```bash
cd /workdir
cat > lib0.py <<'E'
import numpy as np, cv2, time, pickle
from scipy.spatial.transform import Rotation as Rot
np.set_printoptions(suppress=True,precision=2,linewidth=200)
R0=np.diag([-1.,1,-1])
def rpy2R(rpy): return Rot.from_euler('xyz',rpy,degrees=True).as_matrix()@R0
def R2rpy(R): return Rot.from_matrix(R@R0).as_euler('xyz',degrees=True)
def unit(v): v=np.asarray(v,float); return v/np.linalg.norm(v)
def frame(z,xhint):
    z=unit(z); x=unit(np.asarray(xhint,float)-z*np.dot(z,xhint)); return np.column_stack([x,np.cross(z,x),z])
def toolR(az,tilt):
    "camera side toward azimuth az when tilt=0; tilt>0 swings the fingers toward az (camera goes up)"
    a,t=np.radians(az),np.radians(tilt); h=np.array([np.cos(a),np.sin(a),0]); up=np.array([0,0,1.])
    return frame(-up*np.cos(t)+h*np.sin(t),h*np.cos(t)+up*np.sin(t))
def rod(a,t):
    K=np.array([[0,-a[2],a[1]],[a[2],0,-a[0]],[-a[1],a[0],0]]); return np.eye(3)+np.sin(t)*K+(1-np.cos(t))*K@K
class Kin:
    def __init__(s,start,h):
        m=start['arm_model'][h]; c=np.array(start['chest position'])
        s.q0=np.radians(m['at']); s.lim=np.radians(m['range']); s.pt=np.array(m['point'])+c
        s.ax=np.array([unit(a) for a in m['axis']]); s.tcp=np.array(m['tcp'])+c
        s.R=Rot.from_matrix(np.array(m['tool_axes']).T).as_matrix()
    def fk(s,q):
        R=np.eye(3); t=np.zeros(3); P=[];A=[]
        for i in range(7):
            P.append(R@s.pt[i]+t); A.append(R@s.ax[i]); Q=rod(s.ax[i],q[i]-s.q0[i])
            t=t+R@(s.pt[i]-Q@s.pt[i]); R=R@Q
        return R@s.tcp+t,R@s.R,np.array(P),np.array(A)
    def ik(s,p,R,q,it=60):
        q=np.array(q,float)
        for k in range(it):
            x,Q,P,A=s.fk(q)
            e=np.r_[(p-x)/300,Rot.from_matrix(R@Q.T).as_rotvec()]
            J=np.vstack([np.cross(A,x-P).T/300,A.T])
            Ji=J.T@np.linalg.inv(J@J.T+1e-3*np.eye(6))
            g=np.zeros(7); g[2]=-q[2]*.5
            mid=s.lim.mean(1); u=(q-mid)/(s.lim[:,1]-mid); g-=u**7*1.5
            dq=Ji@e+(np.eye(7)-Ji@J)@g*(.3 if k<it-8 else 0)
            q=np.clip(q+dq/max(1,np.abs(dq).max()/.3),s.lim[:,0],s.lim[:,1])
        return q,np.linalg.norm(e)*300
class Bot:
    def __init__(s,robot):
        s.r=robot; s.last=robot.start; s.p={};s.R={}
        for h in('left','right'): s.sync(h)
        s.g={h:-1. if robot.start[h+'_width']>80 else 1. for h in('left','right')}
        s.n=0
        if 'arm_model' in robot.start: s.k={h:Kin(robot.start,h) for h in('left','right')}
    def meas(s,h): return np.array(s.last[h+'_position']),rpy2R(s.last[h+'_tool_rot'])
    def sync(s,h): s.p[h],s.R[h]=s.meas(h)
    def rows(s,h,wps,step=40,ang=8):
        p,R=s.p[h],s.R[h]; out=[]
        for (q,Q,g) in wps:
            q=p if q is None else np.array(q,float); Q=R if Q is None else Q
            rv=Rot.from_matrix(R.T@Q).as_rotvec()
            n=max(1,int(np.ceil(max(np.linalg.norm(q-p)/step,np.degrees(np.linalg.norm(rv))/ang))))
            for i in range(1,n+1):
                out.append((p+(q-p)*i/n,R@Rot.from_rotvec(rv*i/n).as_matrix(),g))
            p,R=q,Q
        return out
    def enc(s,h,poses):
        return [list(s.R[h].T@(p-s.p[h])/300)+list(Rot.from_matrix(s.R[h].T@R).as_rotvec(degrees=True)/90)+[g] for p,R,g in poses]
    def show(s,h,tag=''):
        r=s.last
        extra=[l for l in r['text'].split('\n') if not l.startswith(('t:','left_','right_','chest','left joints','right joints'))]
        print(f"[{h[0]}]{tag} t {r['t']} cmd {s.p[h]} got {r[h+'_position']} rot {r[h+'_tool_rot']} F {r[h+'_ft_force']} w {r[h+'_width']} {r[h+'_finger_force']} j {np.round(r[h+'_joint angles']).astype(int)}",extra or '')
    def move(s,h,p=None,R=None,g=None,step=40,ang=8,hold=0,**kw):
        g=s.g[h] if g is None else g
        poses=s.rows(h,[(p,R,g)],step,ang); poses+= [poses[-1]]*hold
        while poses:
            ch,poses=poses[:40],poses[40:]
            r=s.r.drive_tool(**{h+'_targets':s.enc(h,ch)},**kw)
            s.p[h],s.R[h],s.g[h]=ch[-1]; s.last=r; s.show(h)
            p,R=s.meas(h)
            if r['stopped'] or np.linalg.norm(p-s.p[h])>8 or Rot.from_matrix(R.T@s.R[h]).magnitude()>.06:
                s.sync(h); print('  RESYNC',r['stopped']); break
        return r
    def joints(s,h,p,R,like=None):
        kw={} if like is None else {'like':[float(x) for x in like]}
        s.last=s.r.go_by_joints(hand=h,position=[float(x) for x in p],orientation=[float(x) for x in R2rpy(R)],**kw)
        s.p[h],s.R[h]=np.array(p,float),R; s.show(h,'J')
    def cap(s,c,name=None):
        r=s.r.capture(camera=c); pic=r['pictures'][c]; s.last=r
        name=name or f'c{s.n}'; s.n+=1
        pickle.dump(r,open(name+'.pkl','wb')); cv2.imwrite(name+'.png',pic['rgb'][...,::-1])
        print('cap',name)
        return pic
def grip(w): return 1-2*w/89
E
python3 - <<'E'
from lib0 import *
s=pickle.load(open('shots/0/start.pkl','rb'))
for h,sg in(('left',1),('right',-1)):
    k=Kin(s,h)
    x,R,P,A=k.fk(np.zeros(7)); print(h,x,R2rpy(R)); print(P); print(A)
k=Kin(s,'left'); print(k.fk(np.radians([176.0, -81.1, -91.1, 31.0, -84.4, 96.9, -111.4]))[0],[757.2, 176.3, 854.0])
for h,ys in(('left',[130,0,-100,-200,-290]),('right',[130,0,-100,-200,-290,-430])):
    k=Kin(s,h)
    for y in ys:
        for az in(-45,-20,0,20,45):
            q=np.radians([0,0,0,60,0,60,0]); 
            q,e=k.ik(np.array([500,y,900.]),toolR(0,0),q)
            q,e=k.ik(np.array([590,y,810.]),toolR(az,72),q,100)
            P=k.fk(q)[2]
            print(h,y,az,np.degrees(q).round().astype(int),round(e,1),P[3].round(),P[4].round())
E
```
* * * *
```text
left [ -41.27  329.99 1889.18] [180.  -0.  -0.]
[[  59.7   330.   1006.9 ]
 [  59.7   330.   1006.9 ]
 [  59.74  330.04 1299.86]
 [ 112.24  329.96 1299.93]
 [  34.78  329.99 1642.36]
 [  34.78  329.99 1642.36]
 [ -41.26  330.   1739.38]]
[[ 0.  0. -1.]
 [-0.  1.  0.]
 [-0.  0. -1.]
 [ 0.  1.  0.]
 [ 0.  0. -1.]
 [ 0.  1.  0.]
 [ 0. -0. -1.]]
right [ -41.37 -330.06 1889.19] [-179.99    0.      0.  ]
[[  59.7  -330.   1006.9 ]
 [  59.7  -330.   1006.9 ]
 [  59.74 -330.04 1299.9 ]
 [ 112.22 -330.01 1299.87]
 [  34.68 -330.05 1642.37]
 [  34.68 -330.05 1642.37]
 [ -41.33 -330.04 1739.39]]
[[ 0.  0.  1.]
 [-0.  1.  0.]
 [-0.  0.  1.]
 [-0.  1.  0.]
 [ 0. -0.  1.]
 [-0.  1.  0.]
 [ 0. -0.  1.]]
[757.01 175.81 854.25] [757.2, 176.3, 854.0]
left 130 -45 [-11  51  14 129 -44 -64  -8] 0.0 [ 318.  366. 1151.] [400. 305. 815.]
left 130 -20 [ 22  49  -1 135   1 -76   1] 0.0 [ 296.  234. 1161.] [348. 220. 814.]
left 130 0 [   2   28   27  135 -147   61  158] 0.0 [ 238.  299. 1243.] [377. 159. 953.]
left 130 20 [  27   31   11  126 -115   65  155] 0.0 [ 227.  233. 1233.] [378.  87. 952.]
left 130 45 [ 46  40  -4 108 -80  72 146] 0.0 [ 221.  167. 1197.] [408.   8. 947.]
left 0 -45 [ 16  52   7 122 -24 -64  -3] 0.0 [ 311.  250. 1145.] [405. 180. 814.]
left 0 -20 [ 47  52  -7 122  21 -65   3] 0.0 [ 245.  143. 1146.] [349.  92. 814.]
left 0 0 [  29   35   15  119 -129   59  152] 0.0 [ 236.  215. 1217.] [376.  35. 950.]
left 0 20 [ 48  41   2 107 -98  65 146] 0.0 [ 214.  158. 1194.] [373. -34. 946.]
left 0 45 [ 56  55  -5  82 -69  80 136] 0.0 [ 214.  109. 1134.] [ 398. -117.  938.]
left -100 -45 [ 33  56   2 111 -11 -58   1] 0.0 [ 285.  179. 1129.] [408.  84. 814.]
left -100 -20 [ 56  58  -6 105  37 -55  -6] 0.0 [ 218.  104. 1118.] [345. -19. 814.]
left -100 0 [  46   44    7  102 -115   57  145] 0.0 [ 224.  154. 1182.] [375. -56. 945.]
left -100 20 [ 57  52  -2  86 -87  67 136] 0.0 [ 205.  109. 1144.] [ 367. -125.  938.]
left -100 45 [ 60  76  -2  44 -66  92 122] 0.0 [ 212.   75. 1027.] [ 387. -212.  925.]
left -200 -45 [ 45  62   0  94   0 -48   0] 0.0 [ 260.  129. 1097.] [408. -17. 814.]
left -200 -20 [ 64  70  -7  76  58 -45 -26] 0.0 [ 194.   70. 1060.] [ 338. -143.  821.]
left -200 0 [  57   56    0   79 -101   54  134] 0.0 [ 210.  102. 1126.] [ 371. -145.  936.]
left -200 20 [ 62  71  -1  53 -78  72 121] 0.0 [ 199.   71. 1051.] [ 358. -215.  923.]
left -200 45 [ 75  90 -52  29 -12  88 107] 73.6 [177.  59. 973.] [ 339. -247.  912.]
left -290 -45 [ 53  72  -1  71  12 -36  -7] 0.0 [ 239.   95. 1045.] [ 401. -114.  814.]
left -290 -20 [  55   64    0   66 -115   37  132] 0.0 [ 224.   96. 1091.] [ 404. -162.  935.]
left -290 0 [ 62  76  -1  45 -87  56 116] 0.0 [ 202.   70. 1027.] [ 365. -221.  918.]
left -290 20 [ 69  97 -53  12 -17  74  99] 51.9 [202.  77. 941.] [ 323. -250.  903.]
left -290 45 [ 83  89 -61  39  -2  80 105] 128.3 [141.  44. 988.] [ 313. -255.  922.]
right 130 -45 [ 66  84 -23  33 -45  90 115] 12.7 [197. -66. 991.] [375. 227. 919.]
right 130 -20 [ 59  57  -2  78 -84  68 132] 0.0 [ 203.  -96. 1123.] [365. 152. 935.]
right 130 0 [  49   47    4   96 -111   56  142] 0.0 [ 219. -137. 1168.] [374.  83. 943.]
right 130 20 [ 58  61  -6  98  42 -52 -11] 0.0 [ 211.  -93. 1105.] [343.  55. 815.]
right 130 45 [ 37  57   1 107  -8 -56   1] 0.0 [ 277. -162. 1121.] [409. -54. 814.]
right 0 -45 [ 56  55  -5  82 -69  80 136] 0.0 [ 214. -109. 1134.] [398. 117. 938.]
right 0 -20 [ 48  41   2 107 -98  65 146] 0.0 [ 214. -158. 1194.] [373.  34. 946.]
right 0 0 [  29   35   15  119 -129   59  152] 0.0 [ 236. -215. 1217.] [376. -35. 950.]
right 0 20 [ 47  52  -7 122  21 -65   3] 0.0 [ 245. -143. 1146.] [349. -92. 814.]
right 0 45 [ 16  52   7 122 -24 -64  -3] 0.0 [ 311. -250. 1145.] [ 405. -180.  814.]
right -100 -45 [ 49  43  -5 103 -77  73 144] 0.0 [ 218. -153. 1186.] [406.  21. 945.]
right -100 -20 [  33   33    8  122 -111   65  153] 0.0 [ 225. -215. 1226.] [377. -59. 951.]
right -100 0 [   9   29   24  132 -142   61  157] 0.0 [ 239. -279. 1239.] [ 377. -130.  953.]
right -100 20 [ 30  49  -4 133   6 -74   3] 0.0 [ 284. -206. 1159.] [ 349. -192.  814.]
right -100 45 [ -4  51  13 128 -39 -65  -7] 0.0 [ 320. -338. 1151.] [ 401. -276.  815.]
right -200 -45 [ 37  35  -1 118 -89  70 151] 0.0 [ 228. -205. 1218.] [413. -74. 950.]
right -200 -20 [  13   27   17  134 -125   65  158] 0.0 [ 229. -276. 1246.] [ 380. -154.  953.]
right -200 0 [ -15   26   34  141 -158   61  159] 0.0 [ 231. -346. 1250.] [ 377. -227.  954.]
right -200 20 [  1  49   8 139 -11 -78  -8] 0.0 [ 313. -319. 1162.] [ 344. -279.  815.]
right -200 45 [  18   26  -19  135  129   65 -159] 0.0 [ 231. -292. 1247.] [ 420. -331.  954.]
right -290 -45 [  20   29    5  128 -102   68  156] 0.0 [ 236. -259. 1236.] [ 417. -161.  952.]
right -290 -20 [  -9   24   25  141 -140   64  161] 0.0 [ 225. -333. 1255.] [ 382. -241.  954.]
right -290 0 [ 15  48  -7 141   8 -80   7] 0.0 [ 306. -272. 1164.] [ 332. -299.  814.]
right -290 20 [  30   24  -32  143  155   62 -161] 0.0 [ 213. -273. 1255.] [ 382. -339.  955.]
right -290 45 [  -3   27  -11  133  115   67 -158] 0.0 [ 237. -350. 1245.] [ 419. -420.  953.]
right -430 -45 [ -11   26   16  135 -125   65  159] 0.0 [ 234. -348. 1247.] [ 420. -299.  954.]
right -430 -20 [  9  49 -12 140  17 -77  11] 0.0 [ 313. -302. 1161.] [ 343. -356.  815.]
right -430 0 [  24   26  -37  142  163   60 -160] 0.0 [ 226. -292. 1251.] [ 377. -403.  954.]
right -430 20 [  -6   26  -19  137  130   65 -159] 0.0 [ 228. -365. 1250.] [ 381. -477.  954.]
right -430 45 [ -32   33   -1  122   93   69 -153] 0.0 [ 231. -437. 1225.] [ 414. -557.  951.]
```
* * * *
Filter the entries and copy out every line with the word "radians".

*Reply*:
    a,t=np.radians(az),np.radians(tilt); h=np.array([np.cos(a),np.sin(a),0]); up=np.array([0,0,1.])
        s.q0=np.radians(m['at']); s.lim=np.radians(m['range']); s.pt=np.array(m['point'])+c
k=Kin(s,'left'); print(k.fk(np.radians([176.0, -81.1, -91.1, 31.0, -84.4, 96.9, -111.4]))[0],[757.2, 176.3, 854.0])
            q=np.radians([0,0,0,60,0,60,0]); 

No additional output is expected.